RIVERSIDE – Some union employees at UC Riverside's student health center plan to defy a court order and go on strike for five days beginning Monday.
Members of the American Federation of State, County and Municipal Employees were expected to walk off their jobs Monday in Riverside, San Diego, Los Angeles, Irvine and other cities across the state. Combined, the union represents about 8,500 employees at five medical centers and 10 student health centers within the University of California system.
“It's unfortunate that after almost a year of negotiating, it has come to a strike,” said UCSD employee Angela Vasquez. “But with gas and food prices, our families are in crisis. We cannot wait another month for UC executives to end poverty wages – my family could be homeless by then.”
The AFL-CIO affiliate and the UC system have been at an impasse over wage levels since April.
The university system has asked judges to prevent those potential strikers from asking non-union service workers from honoring the picket lines.
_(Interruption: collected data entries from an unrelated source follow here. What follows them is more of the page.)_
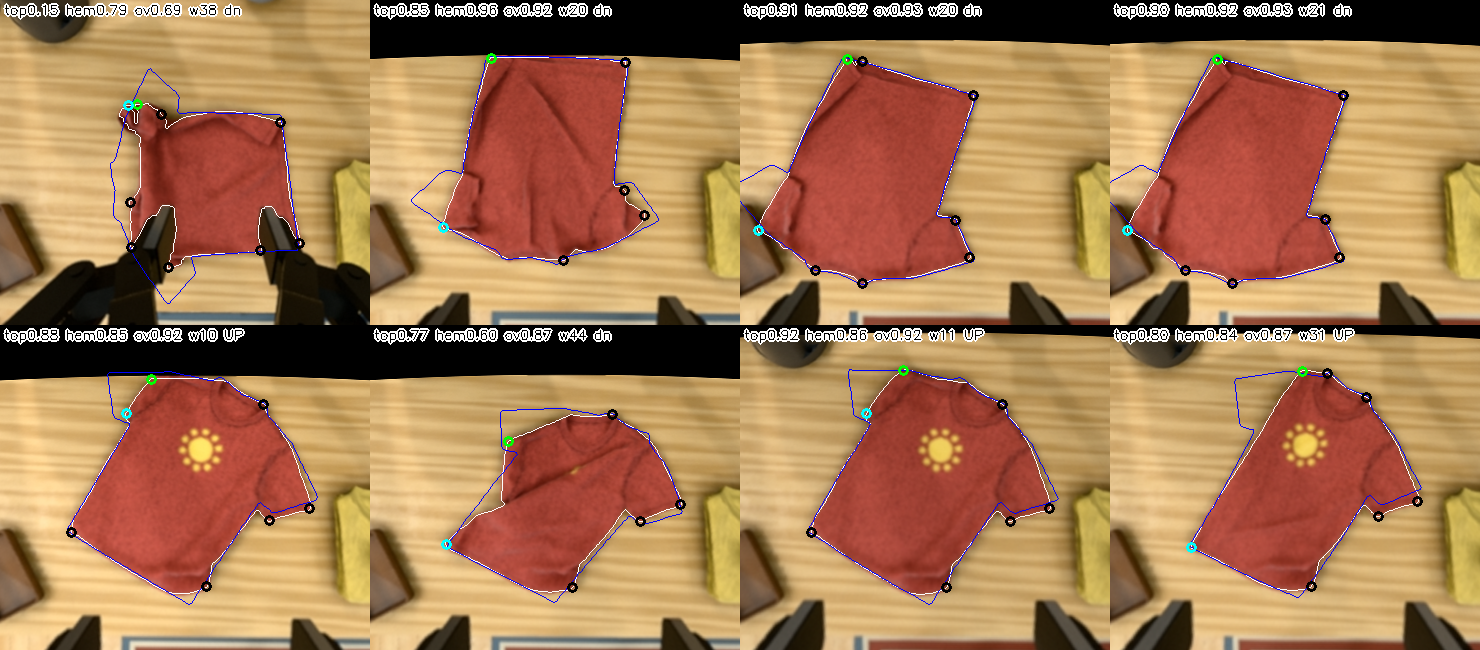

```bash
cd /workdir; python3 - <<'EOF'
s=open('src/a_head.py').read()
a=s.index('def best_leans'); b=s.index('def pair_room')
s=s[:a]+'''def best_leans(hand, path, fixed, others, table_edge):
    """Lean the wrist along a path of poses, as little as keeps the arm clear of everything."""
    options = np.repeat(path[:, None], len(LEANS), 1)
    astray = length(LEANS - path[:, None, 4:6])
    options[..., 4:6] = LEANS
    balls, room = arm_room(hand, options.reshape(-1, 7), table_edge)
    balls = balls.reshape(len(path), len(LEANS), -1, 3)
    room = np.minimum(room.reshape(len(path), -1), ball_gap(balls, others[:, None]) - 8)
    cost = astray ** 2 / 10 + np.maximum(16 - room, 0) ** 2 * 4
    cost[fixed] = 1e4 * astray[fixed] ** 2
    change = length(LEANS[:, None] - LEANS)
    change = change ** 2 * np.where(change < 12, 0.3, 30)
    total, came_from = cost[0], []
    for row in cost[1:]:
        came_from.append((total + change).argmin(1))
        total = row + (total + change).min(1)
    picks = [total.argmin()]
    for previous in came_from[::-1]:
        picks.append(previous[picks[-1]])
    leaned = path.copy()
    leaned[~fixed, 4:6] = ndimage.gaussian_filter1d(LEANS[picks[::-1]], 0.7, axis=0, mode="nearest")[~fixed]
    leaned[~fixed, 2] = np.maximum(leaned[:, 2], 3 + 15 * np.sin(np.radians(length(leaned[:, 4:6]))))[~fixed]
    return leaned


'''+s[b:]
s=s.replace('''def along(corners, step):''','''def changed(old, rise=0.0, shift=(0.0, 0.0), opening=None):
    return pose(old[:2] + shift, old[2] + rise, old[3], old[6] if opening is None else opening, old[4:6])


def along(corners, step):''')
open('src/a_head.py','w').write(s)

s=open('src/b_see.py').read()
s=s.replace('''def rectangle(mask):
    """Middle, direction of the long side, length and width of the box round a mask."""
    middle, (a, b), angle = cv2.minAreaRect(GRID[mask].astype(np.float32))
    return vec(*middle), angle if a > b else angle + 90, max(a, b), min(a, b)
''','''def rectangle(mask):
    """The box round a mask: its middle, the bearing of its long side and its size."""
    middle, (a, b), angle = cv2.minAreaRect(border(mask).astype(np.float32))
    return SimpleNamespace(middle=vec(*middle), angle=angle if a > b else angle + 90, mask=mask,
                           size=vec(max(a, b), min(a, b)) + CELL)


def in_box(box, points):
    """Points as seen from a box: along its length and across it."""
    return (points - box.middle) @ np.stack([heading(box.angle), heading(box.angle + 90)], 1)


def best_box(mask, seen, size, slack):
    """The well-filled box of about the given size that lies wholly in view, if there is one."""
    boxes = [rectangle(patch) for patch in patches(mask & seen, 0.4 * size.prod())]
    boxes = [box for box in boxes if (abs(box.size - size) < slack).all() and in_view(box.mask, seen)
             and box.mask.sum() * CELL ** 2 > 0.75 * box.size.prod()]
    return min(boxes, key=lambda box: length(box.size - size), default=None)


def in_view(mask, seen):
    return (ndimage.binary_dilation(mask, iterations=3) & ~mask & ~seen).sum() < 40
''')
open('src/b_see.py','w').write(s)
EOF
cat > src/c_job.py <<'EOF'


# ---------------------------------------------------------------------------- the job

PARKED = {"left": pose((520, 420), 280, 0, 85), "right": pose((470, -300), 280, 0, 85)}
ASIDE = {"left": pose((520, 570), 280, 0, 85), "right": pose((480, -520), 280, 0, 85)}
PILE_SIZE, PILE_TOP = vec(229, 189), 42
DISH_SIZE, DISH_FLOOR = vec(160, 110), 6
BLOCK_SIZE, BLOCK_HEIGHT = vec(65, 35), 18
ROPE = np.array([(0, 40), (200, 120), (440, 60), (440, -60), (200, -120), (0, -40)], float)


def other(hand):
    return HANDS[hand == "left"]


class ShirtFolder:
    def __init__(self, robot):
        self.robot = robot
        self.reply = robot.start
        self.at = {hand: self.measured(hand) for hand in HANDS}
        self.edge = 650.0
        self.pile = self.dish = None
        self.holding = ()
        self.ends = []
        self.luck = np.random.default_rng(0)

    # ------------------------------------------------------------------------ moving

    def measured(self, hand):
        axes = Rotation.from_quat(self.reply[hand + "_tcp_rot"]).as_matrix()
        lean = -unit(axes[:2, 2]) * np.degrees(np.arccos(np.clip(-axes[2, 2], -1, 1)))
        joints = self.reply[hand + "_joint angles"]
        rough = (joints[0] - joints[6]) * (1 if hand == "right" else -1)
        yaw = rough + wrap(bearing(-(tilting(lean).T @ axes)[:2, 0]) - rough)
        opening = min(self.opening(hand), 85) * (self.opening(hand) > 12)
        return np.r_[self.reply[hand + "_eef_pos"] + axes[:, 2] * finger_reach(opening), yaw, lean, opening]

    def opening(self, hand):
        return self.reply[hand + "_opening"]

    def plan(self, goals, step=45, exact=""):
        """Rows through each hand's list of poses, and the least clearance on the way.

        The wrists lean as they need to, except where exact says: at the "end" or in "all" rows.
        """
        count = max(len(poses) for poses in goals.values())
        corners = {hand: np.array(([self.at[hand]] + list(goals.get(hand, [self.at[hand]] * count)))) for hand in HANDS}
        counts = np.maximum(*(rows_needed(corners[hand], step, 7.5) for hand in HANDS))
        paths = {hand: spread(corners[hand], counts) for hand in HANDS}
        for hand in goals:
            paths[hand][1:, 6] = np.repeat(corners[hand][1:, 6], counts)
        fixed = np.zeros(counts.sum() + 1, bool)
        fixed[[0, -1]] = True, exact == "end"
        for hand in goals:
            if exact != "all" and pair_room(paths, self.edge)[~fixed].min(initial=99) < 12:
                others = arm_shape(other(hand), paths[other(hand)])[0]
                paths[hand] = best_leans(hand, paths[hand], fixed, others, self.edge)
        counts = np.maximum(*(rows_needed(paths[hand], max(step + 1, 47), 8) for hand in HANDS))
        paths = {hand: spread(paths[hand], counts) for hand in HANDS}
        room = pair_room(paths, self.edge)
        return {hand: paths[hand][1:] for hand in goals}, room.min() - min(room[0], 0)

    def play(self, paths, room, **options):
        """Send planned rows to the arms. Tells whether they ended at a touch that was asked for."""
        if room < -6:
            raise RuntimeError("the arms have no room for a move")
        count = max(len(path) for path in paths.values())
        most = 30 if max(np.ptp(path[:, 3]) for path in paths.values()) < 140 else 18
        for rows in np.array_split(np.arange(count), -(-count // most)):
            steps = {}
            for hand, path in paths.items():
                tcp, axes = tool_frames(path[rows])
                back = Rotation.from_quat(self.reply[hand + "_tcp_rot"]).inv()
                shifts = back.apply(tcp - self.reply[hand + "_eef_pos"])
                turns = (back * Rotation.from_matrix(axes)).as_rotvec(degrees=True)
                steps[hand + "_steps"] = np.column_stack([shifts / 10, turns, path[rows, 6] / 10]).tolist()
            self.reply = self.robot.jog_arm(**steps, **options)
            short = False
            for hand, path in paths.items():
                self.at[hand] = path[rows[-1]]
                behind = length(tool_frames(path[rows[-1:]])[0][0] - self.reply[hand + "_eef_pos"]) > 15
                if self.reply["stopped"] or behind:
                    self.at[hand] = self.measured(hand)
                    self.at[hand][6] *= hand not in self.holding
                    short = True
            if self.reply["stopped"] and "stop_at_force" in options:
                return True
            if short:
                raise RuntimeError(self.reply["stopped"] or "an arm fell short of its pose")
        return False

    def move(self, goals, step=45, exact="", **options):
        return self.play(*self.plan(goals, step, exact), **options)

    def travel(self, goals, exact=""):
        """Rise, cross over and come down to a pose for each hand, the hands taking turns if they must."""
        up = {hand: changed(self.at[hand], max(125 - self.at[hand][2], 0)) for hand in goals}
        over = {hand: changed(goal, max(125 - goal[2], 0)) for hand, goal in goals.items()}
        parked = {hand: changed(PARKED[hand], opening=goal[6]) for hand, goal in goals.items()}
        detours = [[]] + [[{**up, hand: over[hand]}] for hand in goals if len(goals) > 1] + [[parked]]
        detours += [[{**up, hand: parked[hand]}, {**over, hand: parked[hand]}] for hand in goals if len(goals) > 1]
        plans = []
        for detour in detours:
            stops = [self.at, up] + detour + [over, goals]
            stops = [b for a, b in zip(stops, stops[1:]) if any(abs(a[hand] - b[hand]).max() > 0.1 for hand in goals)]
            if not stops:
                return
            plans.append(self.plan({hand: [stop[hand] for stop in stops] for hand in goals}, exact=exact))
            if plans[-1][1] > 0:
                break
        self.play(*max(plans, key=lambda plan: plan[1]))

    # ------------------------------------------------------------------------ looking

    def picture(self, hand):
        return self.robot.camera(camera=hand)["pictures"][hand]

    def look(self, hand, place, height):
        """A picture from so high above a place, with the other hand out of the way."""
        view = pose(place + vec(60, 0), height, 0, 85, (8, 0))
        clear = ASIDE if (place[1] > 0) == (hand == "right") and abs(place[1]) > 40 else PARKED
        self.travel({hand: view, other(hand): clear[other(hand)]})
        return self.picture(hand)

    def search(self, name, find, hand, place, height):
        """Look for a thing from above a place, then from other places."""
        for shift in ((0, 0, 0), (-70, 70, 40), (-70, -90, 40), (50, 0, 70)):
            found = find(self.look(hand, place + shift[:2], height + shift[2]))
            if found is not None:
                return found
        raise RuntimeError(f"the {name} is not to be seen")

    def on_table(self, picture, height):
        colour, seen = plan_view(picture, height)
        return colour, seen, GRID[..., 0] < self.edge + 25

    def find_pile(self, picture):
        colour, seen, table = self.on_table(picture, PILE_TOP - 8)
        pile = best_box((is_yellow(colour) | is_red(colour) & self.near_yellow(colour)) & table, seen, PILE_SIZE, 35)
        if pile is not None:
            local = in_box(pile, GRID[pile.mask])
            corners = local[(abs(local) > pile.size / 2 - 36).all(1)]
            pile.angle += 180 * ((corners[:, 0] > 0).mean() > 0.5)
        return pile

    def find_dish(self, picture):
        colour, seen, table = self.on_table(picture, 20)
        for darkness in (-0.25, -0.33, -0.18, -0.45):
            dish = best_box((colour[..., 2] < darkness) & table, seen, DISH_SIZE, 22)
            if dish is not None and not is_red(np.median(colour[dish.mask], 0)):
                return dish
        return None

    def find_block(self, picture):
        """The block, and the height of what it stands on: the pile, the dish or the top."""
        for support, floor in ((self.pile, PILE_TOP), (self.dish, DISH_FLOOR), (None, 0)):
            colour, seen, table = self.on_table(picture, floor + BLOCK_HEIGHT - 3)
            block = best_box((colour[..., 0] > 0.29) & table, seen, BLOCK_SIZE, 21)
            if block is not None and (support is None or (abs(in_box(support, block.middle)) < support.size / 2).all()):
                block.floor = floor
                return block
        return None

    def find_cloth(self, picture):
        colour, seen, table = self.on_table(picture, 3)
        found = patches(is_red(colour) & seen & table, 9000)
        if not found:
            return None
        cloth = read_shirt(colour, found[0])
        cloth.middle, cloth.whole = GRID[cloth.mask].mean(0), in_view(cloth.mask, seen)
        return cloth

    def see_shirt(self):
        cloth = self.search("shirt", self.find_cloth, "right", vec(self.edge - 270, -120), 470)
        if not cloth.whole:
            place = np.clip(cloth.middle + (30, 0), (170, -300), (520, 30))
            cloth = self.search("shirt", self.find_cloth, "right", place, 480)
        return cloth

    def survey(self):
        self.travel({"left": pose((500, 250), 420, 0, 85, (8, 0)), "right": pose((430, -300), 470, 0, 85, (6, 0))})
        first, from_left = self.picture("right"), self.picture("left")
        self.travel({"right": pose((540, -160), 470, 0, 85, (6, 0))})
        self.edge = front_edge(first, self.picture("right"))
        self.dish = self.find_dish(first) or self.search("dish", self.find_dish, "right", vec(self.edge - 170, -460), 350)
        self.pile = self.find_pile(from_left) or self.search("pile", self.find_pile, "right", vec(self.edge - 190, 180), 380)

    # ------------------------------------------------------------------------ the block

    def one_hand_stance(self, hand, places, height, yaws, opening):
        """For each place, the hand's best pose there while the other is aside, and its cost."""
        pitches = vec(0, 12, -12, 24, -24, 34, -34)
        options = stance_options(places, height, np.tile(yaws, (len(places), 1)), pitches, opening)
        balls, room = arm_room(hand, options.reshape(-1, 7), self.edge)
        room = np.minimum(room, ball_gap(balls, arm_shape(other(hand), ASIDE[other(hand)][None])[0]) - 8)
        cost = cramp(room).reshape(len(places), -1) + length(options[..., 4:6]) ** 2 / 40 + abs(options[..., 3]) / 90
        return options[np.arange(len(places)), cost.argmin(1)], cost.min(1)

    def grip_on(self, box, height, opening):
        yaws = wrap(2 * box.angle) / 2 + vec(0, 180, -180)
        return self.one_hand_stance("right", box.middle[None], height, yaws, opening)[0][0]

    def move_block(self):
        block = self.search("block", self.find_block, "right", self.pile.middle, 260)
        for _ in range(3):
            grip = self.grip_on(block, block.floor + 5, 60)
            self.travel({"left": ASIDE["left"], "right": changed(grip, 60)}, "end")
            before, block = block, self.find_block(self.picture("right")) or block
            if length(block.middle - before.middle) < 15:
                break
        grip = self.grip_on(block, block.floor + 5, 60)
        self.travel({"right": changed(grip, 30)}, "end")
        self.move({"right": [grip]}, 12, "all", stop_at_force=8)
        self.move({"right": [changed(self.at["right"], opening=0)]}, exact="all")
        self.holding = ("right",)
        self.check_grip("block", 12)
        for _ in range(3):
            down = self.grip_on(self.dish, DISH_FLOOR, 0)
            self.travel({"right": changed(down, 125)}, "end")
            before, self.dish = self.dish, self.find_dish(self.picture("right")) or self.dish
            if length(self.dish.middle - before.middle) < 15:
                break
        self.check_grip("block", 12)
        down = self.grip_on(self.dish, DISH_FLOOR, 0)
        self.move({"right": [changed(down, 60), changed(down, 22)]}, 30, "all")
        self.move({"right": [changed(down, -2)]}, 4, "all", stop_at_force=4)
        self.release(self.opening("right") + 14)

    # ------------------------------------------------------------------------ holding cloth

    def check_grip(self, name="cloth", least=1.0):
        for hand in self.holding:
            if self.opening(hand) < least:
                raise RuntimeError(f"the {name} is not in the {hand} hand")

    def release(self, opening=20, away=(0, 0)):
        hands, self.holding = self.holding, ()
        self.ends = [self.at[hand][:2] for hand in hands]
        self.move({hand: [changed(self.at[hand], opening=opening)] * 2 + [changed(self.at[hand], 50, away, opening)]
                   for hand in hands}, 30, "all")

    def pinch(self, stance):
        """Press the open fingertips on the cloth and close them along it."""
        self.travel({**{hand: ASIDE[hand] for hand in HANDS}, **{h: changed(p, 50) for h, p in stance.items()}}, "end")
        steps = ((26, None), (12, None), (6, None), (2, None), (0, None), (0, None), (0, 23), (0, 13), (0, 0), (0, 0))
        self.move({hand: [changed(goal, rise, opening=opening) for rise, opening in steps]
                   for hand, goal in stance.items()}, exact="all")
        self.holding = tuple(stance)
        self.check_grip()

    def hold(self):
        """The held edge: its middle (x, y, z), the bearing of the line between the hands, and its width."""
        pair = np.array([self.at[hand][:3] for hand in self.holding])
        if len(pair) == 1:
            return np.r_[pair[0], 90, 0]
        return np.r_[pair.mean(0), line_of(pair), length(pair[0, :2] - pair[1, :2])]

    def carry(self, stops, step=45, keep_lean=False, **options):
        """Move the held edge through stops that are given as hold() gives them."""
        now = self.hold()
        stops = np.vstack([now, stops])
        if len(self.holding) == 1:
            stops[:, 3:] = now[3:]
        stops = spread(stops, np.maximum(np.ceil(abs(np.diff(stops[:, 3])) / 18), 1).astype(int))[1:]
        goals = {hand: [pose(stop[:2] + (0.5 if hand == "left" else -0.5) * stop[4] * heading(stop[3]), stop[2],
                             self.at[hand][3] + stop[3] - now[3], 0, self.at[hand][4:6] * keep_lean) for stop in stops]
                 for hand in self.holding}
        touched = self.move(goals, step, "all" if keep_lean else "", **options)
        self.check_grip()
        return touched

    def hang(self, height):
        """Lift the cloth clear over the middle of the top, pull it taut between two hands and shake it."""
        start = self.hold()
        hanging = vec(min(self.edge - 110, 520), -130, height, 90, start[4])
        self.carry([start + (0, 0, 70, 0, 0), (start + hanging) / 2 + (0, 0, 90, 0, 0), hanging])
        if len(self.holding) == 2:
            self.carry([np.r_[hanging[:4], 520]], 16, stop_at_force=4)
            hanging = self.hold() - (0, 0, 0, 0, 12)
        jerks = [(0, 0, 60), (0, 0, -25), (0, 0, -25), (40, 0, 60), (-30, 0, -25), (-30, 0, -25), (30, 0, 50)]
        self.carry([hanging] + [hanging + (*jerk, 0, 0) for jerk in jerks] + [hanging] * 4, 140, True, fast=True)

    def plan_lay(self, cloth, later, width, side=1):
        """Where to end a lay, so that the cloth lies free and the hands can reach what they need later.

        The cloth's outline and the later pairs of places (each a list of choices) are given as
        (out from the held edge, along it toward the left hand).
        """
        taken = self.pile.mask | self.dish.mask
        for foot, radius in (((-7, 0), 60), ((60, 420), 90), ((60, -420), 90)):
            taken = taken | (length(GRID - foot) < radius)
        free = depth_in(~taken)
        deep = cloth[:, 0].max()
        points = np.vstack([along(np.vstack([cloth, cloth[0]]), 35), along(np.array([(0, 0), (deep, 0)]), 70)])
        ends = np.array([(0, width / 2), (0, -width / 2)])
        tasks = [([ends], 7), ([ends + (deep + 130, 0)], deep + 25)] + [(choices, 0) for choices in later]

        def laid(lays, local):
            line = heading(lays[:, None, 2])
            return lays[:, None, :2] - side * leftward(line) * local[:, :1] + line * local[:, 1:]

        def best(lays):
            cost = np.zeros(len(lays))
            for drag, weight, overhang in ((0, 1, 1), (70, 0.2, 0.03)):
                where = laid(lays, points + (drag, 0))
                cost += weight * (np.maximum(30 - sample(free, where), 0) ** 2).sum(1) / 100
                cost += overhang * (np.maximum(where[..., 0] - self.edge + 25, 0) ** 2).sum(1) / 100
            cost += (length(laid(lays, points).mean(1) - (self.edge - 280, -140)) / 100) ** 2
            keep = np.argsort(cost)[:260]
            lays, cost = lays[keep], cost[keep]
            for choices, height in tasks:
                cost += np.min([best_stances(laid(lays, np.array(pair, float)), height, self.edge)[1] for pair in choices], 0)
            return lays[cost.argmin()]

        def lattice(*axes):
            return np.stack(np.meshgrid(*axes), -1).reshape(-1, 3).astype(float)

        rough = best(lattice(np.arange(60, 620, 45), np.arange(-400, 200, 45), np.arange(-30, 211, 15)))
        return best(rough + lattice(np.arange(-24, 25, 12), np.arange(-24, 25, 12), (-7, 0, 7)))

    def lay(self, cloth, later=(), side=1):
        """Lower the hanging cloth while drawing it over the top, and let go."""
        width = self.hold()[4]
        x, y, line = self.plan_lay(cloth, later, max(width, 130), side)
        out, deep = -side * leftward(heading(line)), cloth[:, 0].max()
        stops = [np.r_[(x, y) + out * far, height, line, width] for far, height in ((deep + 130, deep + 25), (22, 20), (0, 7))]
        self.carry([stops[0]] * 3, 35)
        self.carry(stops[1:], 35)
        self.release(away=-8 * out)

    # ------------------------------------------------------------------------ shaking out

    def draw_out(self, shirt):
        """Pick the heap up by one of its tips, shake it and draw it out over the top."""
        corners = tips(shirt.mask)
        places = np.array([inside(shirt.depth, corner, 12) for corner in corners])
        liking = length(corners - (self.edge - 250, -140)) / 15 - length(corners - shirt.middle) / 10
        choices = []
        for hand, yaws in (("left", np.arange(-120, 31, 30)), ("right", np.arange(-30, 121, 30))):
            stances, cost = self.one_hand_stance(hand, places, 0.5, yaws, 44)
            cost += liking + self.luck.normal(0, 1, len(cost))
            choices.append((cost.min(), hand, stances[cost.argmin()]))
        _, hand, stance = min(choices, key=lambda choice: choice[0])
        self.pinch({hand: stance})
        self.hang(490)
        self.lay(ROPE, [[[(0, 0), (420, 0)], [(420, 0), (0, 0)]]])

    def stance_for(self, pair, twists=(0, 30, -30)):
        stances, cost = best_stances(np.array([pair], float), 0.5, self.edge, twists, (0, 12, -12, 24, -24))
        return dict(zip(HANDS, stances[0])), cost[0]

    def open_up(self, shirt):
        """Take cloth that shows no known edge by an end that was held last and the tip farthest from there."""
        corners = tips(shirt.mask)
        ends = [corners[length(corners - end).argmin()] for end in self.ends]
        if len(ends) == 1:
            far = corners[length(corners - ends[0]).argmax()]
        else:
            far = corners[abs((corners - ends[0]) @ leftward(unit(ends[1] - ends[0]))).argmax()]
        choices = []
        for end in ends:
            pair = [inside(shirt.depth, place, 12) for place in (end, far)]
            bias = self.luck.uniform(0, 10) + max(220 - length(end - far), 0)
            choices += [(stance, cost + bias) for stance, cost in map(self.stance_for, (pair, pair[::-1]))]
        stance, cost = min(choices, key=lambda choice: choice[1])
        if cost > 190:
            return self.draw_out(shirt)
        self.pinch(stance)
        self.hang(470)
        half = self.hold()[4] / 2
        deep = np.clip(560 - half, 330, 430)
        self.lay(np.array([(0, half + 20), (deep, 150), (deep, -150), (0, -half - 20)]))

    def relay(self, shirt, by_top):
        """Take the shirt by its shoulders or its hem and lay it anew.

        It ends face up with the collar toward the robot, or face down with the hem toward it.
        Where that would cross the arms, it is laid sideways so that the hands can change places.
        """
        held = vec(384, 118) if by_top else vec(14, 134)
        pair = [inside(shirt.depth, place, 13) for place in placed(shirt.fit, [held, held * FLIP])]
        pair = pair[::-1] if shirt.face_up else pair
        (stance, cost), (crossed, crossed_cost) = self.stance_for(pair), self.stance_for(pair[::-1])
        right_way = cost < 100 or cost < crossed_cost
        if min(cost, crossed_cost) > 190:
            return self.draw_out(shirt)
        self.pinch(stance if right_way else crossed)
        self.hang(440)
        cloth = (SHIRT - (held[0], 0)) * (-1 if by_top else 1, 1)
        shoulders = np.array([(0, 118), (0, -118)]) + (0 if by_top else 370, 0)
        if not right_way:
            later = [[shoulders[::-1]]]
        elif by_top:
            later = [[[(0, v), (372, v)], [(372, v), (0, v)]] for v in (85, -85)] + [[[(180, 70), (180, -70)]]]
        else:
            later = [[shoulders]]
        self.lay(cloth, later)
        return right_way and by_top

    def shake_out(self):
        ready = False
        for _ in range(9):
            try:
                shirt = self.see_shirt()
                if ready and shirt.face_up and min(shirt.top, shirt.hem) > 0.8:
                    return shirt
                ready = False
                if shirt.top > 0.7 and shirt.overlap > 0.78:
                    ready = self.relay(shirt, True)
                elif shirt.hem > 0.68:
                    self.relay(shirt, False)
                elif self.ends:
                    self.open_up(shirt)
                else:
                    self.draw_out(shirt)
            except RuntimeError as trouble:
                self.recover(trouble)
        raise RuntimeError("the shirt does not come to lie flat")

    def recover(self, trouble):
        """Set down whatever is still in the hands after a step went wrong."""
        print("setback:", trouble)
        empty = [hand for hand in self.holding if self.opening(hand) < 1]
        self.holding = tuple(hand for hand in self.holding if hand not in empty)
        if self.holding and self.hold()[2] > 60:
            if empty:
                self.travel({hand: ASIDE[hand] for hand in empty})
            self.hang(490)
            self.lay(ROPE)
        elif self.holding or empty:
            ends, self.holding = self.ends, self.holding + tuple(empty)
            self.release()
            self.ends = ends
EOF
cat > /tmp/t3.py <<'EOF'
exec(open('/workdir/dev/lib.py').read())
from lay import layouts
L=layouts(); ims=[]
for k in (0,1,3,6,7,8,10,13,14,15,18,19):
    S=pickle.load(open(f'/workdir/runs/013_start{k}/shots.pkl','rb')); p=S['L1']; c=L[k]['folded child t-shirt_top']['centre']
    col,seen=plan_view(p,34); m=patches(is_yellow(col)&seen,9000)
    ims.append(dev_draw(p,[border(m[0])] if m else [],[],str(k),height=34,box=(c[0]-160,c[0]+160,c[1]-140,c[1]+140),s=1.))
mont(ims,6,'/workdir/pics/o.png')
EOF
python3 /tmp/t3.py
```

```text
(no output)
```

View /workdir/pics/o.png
They work as cooks, servers, gardeners and radiology, respiratory and operating room technicians.
The five-day walkout might affect everything from the cleaning of common areas at UC campuses to hospital food and janitorial services, union leaders said.
Medical services provided by support staff will be handled by supervisors or non-union workers, according to a statement from the UC system.
A judge in San Francisco said Friday the threatened walkout would irreparably harm UC patients, faculty and students, and banned the strike until the union gave adequate notice. But union leaders said that serving formal notice of the strike last Thursday fulfilled that requirement.
Officials at the university system said last week that patients at 15 UC medical centers and hospitals across the state will be endangered if the strike takes place, arguing it should be banned because, they say, the union has not bargained in good faith.
“Our proposals are fair and responsive to many of the union's expressed concerns, and our employees deserve to have these negotiations resolved,” UC labor relations executive director Howard Pripas said in a statement Friday.
AFSCME officials said their members are paid “poverty-level” wages –as low as $10 an hour.
UC officials said they offered a 26 percent pay raise over five years to patient-care employees and raises of about $1.75 to $2 per hour for service employees, depending on the cost of living at each location. The system is also offering enrollment in the same health care and pension systems offered all other UC employees.
But the union claims UC wages are dramatically below those paid to community college workers in the state. It says 96 percent of its membership is eligible for food stamps, subsidized housing or other welfare-type assistance despite full-time employment.